Отель «Толедо» - страница 21

стр.

В том же случае (а этих случаев было большинство), когда картина изготавливалась «на днях», искусственно старилась и снабжалась подписью «солидного» автора третьего круга, цена ее равнялась стоимости материалов, а также рамки. Стоя перед очередным таким «шедевром», изображавшим девочку в голландском костюме, вяжущую у окна чулок, Александра невольно усмехнулась. Она вспомнила себя лет пятнадцать назад, когда ее карьера в качестве оценщика и закупщика антиквариата только набирала обороты. «Тогда, если меня просили оценить вот такой новодел, от которого за версту веяло свежим лаком, я произносила какие-то яростные речи, доказывала, обличала, возмущалась… А потом поняла, что ничего этого делать не нужно.
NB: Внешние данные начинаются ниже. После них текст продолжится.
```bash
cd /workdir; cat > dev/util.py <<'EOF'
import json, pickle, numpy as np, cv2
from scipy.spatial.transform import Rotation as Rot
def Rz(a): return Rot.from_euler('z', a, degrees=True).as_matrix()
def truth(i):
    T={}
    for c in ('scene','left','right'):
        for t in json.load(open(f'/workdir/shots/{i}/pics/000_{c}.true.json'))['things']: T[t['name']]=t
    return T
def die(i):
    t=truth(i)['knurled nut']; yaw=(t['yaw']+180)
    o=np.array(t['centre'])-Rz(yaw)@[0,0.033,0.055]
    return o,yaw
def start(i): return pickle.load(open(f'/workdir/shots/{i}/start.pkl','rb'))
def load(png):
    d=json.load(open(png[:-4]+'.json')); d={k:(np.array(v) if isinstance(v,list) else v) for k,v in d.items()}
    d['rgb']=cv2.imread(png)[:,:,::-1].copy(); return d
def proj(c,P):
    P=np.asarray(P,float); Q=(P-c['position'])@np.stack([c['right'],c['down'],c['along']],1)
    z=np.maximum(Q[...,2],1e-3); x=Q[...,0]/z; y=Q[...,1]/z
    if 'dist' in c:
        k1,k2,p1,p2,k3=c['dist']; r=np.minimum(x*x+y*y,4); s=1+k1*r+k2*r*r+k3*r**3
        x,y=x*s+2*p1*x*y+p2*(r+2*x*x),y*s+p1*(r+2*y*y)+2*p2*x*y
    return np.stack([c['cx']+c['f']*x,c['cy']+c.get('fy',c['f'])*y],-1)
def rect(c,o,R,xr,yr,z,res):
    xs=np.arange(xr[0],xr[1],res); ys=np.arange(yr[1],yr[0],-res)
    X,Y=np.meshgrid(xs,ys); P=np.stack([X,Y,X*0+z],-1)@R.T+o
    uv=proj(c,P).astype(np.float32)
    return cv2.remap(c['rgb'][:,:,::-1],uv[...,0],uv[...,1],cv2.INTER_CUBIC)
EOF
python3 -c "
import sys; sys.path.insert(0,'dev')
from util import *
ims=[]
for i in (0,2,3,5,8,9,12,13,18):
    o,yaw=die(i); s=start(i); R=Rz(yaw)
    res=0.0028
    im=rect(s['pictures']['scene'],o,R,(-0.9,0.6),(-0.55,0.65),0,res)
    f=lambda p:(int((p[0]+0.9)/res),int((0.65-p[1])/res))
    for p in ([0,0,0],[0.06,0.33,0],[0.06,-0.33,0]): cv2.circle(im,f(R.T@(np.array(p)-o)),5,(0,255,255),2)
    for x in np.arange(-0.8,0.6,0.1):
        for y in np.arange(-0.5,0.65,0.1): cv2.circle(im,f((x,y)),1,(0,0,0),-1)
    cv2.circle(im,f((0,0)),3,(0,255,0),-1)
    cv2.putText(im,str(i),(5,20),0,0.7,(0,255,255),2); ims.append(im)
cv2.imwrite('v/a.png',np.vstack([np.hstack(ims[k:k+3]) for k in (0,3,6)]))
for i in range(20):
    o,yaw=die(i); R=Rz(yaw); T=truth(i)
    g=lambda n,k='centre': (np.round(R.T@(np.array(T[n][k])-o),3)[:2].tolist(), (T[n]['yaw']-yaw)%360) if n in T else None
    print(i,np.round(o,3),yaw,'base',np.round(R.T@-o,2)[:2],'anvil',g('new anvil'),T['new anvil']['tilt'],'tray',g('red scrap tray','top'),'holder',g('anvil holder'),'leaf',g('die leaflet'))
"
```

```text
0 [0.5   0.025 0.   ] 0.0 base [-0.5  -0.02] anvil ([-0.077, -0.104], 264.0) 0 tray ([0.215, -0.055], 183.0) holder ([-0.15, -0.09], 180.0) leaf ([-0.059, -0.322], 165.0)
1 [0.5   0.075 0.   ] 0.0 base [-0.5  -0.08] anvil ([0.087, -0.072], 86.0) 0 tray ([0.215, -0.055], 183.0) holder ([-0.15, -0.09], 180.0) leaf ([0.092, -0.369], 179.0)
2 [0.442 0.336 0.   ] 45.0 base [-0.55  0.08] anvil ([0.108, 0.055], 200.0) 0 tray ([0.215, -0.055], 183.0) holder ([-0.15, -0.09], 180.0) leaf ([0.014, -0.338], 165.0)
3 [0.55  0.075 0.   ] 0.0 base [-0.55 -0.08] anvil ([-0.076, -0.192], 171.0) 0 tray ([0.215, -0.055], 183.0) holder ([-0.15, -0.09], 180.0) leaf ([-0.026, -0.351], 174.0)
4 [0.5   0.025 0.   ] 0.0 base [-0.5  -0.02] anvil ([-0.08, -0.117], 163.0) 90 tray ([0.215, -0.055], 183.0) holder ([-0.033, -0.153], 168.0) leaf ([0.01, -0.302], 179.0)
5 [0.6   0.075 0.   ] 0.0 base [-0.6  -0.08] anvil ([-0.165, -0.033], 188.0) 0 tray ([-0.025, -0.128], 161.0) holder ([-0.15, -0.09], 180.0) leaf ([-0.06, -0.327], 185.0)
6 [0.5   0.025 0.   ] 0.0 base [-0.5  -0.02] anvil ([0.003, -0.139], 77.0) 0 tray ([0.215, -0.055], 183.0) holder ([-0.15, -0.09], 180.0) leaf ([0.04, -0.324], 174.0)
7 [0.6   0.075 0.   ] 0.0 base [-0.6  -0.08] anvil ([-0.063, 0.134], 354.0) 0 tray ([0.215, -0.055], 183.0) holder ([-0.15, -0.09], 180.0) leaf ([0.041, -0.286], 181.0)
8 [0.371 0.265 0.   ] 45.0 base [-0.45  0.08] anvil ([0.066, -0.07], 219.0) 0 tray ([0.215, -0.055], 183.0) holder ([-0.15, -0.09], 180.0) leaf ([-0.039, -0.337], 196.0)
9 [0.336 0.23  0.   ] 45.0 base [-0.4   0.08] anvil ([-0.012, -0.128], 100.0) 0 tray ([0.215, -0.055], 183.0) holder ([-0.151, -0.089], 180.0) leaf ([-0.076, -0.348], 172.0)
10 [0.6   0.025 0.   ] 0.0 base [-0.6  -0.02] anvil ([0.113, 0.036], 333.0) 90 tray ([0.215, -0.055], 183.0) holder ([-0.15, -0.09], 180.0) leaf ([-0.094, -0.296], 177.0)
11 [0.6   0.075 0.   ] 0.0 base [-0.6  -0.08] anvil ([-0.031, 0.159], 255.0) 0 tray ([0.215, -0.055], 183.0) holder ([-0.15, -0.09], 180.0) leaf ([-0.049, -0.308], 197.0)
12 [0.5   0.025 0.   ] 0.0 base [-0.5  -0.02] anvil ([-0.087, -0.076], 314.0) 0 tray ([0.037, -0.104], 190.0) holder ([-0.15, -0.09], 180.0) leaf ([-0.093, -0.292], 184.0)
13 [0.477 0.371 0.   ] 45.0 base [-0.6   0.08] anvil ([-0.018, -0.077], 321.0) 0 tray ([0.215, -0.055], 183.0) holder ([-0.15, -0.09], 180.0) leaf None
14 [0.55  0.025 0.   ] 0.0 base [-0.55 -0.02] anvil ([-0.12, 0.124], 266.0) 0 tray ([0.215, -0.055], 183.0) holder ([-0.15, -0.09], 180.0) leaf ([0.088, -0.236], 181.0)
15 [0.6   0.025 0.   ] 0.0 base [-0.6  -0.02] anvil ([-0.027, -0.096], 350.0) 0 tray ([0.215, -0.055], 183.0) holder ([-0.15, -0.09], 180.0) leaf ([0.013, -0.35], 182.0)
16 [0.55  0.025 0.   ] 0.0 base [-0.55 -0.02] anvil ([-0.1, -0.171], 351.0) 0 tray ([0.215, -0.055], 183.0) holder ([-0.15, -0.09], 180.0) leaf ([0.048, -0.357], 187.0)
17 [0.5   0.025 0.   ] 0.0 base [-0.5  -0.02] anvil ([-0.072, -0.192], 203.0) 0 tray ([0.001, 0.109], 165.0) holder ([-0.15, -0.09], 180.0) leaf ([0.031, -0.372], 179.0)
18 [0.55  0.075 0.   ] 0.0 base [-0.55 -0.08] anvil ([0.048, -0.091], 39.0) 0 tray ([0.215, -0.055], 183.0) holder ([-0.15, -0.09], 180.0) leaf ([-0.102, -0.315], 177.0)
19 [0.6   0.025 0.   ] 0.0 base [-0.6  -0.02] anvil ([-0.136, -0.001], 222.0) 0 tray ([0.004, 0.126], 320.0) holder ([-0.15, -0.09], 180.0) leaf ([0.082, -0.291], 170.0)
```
Посредственная живопись девятнадцатого века или вчерашнего дня – да какая разница? То и другое – ерунда, не стоящая того, чтобы ради нее портить нервы. А если владельцу хочется, чтобы его сокровище оценили повыше – да пожалуйста, кому от этого вред… Разве что мне, моей репутации. Поэтому я все-таки говорю горькую правду, даже в ущерб заработку. Но говорю ее спокойно, никого не хватая за грудки…»

– Оп!

Кто-то, внезапно подскочив сзади, закрыл ей глаза ладонью, отчего Александра вскрикнула. Ее испуганный голос пронзил теплую тишину пассажа, где в этот час почти никого не было. Обернувшись, художница увидела Варвару, встречу с которой так старательно оттягивала, блуждая по переходам.

– Ты?! – воскликнула ее давняя знакомая, прижимая Александру к себе, затем вновь отстраняя и целуя в обе щеки. – Почему не предупредила? Я ведь могла сегодня не прийти, видишь, торговли нет, никого нет!

– Я случайно, проездом, – оправдывалась художница, избегая встречаться взглядом с Варварой, боясь, что та прочтет в ее глазах, как мало Александра рада этой встрече. – Даже не думала сперва сюда заходить, но потом захотела увидеть тебя…

– Знаю, знаю я, как ты решила увидеть меня, – отрезала Варвара, не дав ей договорить. – Собиралась мимо проскочить!

– Но я действительно…

– Ладно, не оправдывайся! – вновь оборвала ее та. – Идем ко мне, выпьем кофе, да, пожалуй, я и закроюсь. Сегодня пустой день. Зачем пожаловала, если не секрет? Не понимаю, зачем ты пришла в среду, сегодня же совсем нет торговли. Ты видишь – пусто! Я уже хотела закрываться, потому что никого нет. Могла вообще сегодня не прийти!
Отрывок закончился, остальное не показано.